La estrategia combinó abdominoplastia inversa y miniabdominoplastia:

  1. Abdominoplastia inversa:
    Se realizó una incisión curvilínea en el pliegue inframamario, extendiéndose hacia las líneas axilares anteriores. La disección subcutánea inferior llegó hasta el nivel umbilical, permitiendo la resección de piel redundante superior. El colgajo abdominal superior se avanzó hacia abajo y se fijó a la fascia de la pared torácica con suturas interrumpidas.

  2. Miniabdominoplastia:
    Una incisión transversal baja sobre el vello púbico permitió una disección limitada hasta la zona umbilical, evitando el área adherente de 2 cm. No se requirió transposición umbilical. El colgajo inferior se traccionó caudalmente, resecándose piel y grasa excedentes. Se aplicó liposucción selectiva para refinar contornos laterales.

Consideraciones técnicas clave incluyeron:

  • Preservación de los perforantes epigástricos inferiores profundos.
  • Disección limitada periumbilical.
  • Cierre sin tensión para optimizar cicatrización.

Resultados postoperatorios

La recuperación fue sin complicaciones: retiro de drenajes al tercer día postoperatorio y de suturas a los 14 días. A los 6 meses, se observó mejoría significativa en el contorno abdominal, con transiciones suaves entre zonas umbilicales y periféricas. Las cicatrices presentaron calidad favorable, sin necrosis, infección o dehiscencia. Encuestas de satisfacción reflejaron altos puntajes en mejoría estética y confort funcional.

Discusión y análisis comparativo

Los autores destacan que esta técnica es la primera documentada para esta deformidad específica. Estudios previos, como la técnica AMBRA (Aumento de Mamoplastia mediante Abdominoplastia Inversa) de Zienowicz y Karacaoglu, combinaron abdominoplastia inversa con abdominoplastia completa en el 43% de casos (16/37 pacientes), pero enfocándose en aumento mamario simultáneo. La novedad aquí radica en la preservación vascular selectiva en adherencias periumbilicales localizadas, evitando la transposición umbilical y disecciones extensas.

Respuesta a literatura previa

Ante críticas que señalan similitudes con técnicas anteriores, los autores argumentan que su enfoque aborda una variante anatómica no descrita: adherencia periumbilical localizada con laxitud periférica. Métodos tradicionales (abdominoplastia completa o fleur-de-lis) implicarían riesgos vasculares o cicatrices más extensas.

Implicaciones clínicas y direcciones futuras

Este caso subraya la importancia de adaptar enfoques a variantes anatómicas individuales.

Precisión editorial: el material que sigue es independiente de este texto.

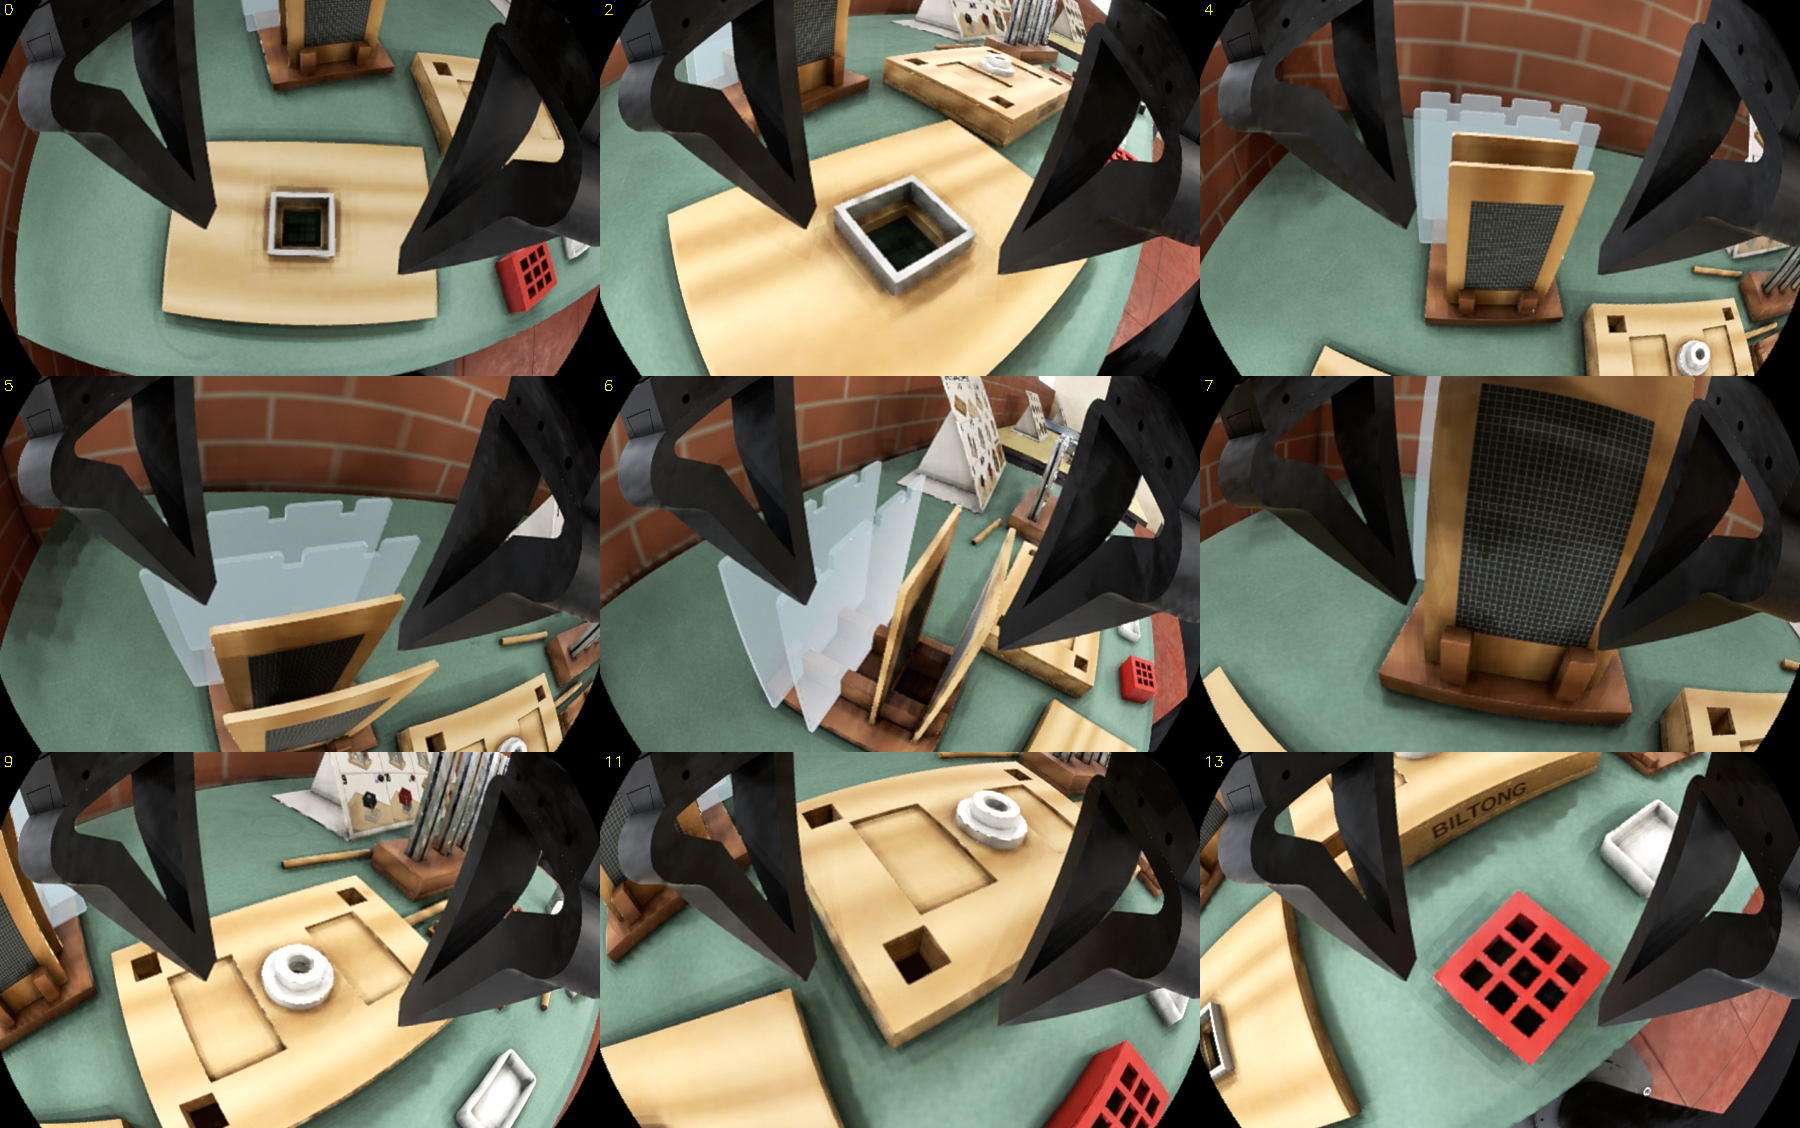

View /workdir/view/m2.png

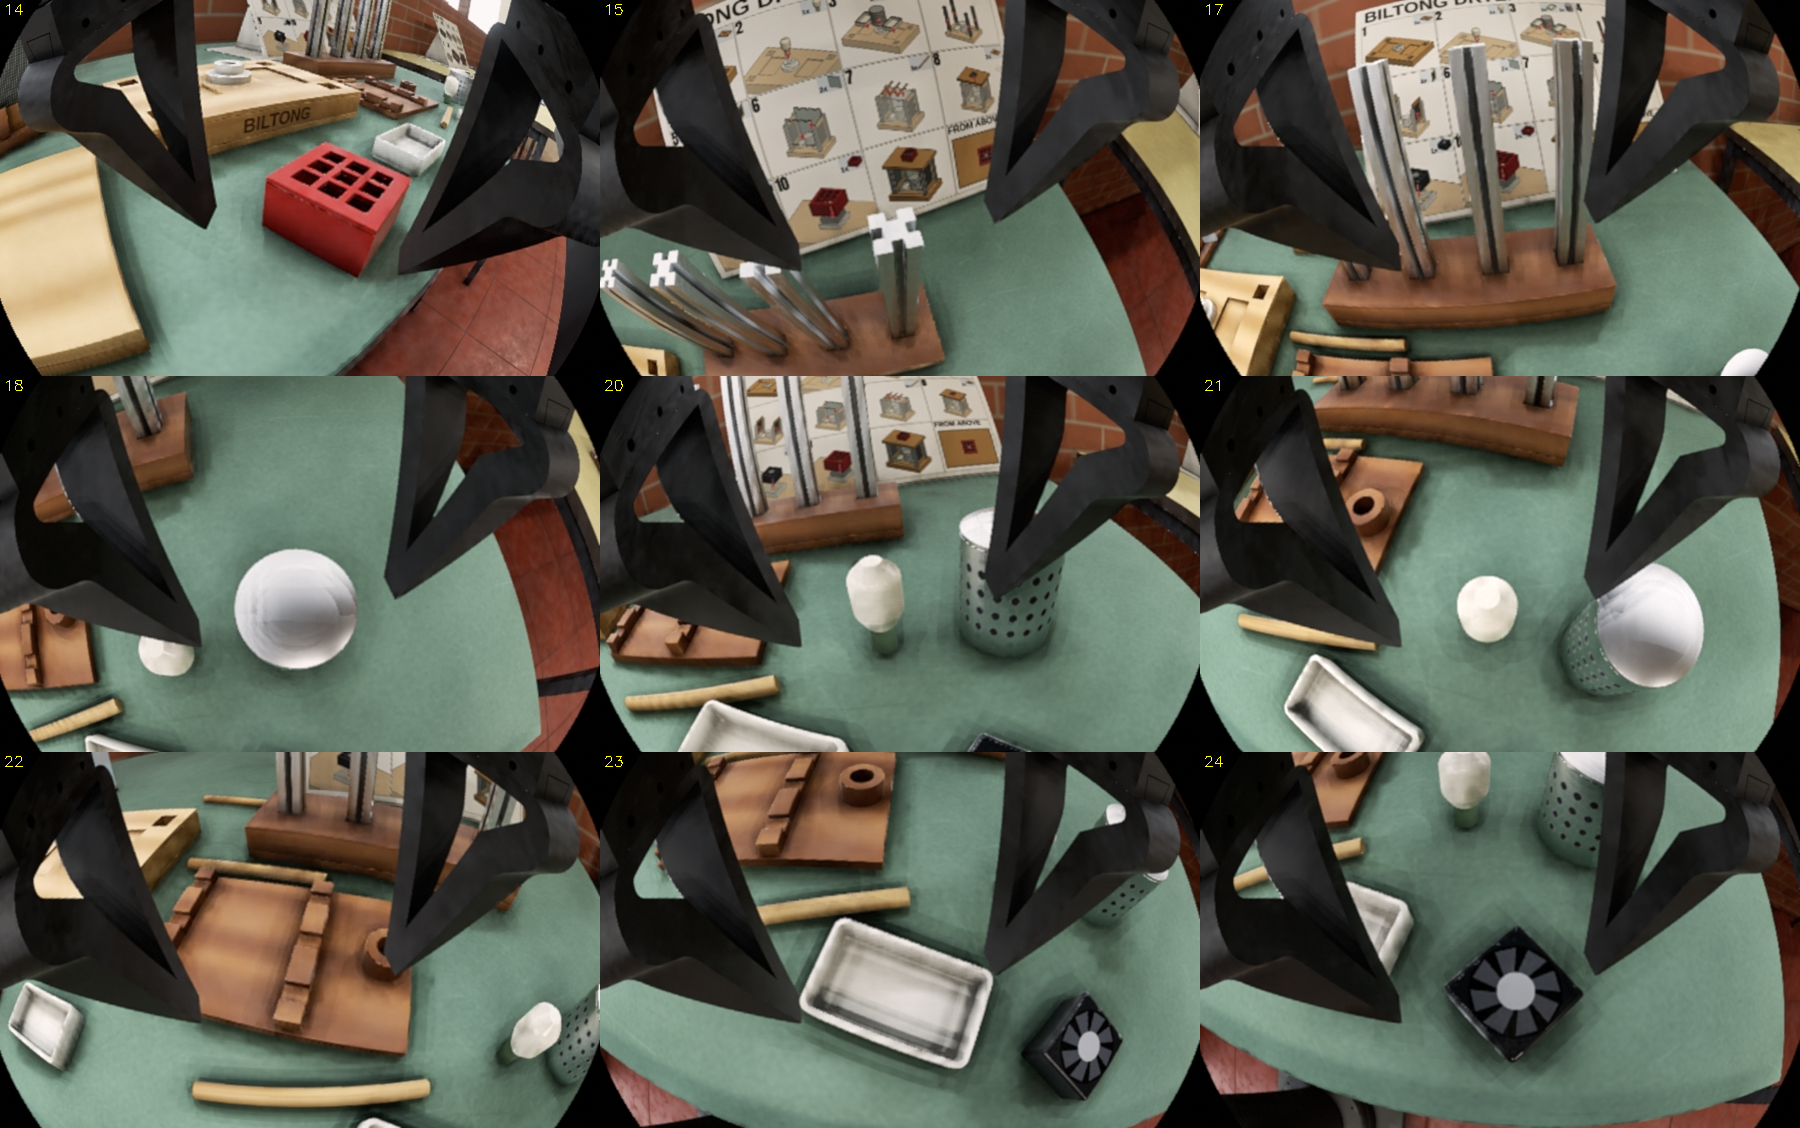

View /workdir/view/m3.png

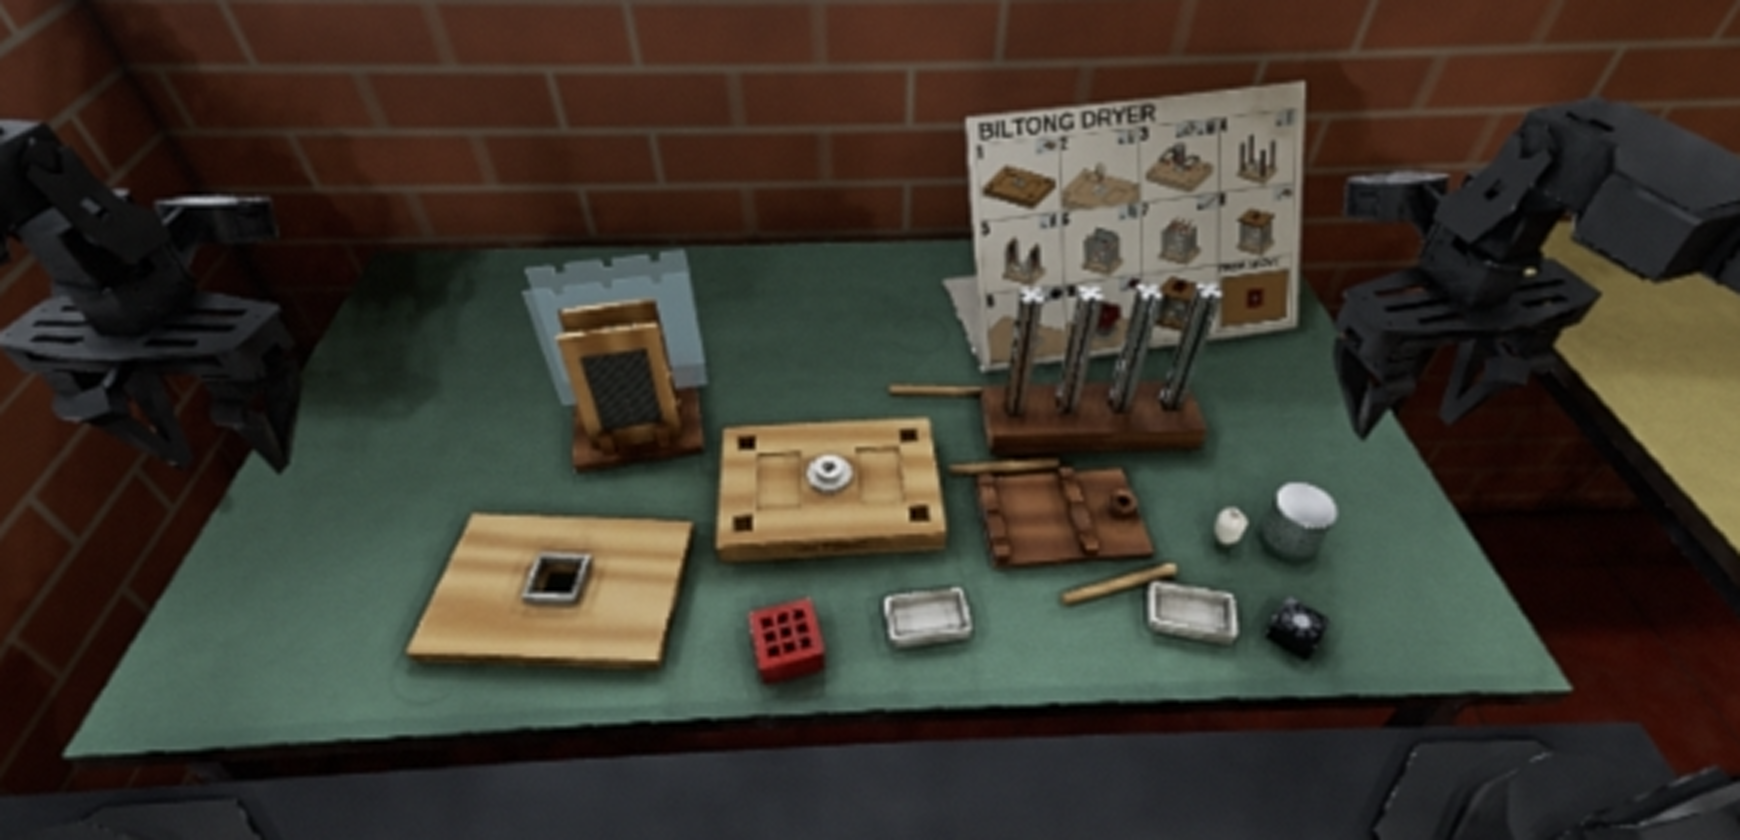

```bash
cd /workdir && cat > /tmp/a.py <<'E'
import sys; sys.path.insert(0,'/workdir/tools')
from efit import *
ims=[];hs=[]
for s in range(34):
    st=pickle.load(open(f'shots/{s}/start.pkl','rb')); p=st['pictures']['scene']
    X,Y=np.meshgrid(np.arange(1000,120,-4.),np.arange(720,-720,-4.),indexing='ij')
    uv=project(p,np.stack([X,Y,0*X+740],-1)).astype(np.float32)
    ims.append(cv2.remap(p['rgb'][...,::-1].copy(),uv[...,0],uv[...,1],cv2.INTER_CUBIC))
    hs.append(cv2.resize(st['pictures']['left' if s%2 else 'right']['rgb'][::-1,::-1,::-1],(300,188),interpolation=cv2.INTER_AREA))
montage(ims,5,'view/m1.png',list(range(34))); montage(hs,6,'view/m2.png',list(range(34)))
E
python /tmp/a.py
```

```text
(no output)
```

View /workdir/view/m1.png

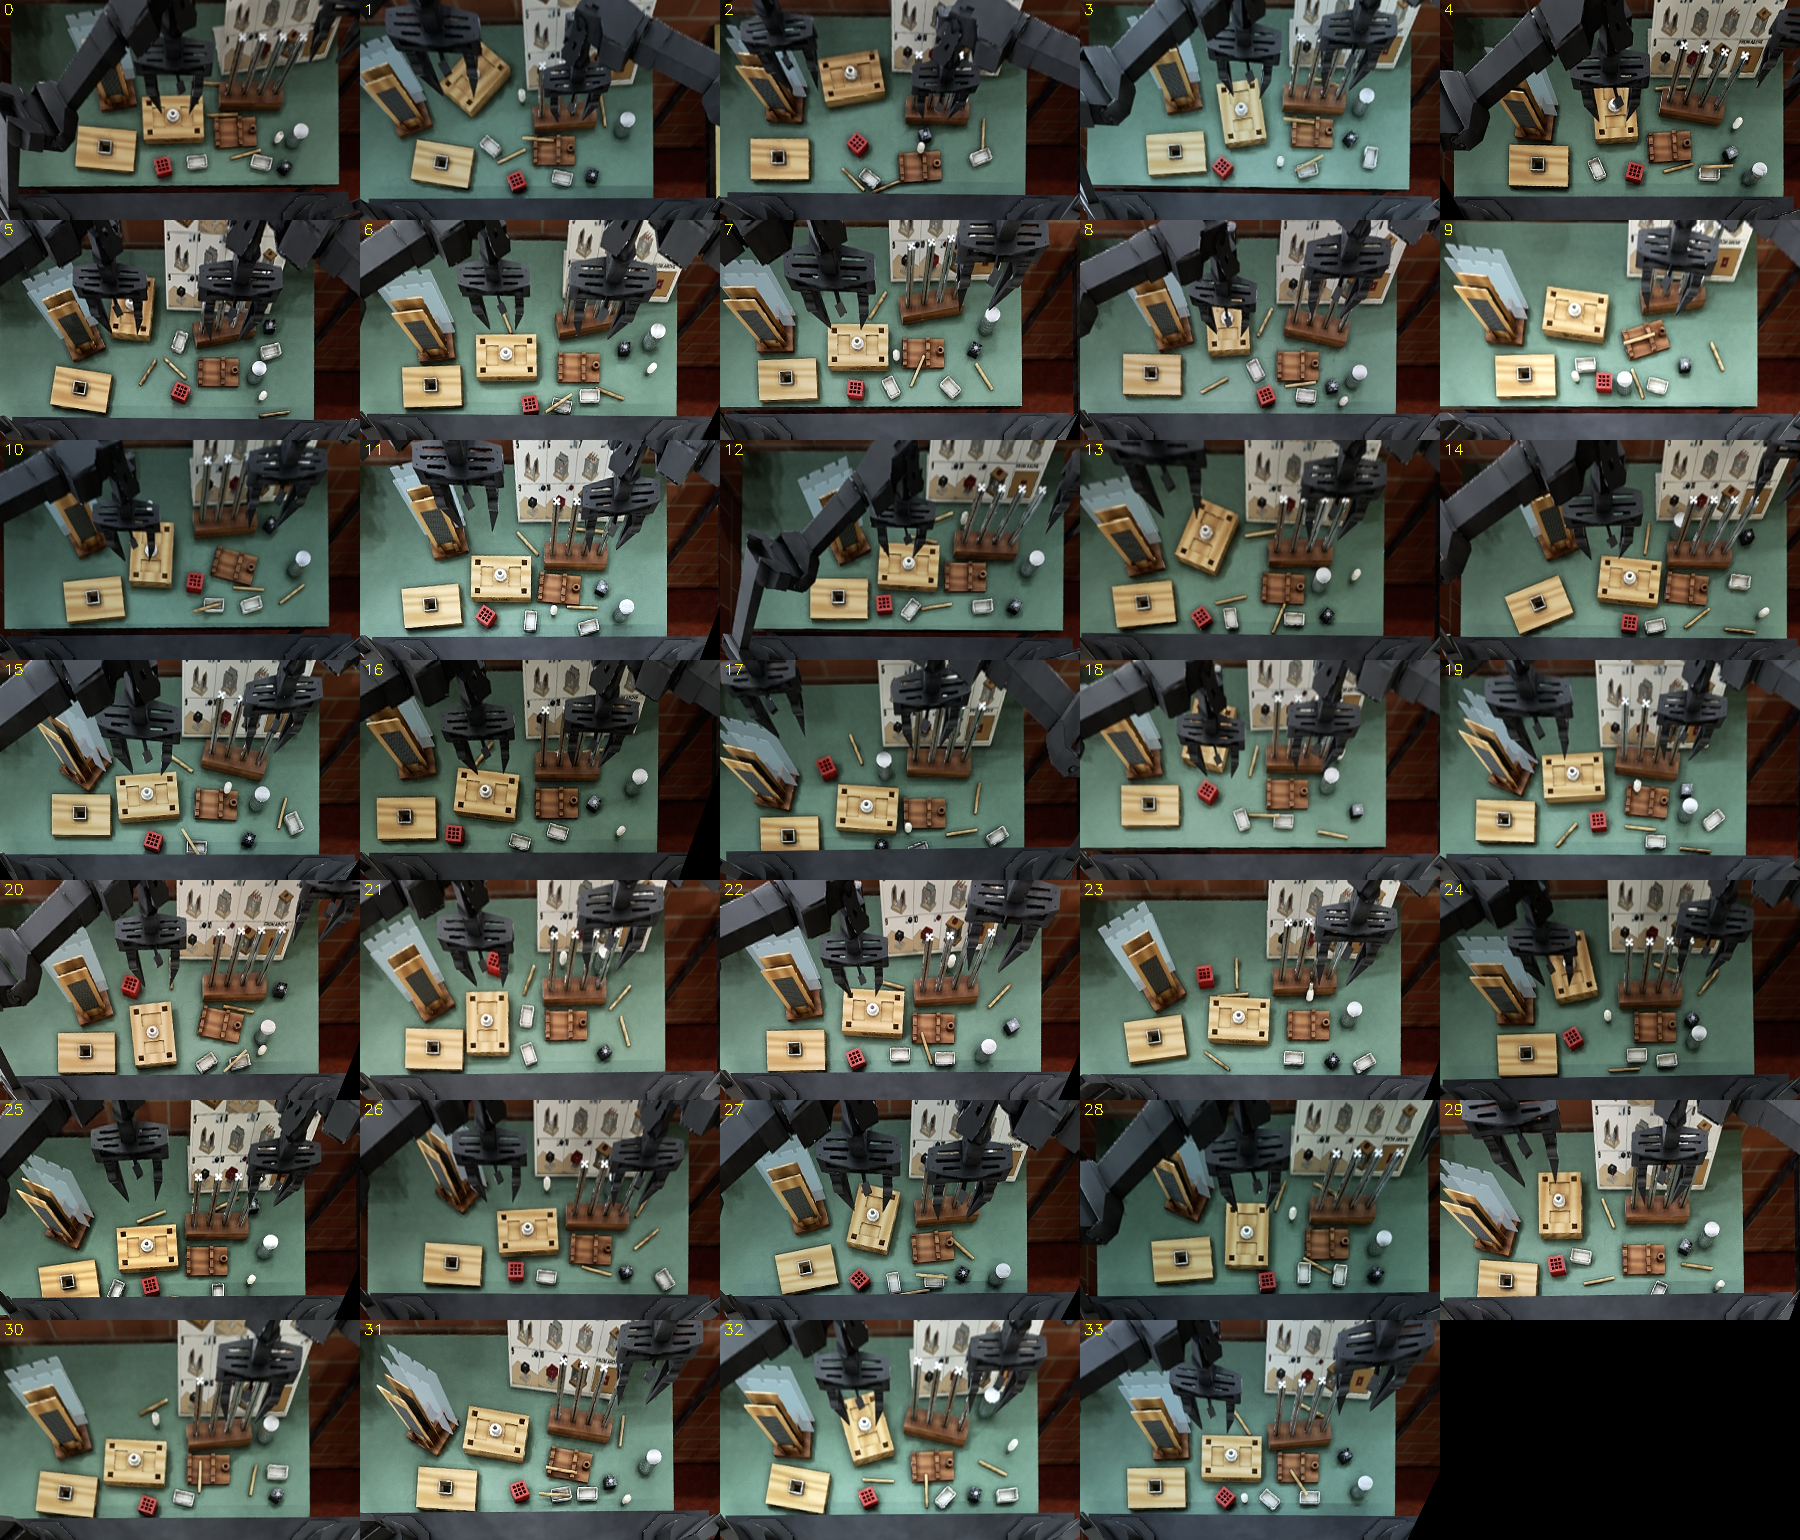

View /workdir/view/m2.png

La combinación propuesta ofrece corrección en un solo tiempo con riesgo reducido. Futuros estudios podrían evaluar resultados a largo plazo o integrar angiografía con verde de indocianina para optimizar la evaluación vascular intraoperatoria.

Conclusión

La combinación de abdominoplastia inversa y miniabdominoplastia representa una solución segura y eficaz para deformidades con adherencia periumbilical localizada. Al preservar la integridad vascular y minimizar la disección, esta técnica logra refinamiento estético con riesgos reducidos, destacando el valor de la planificación quirúrgica adaptativa.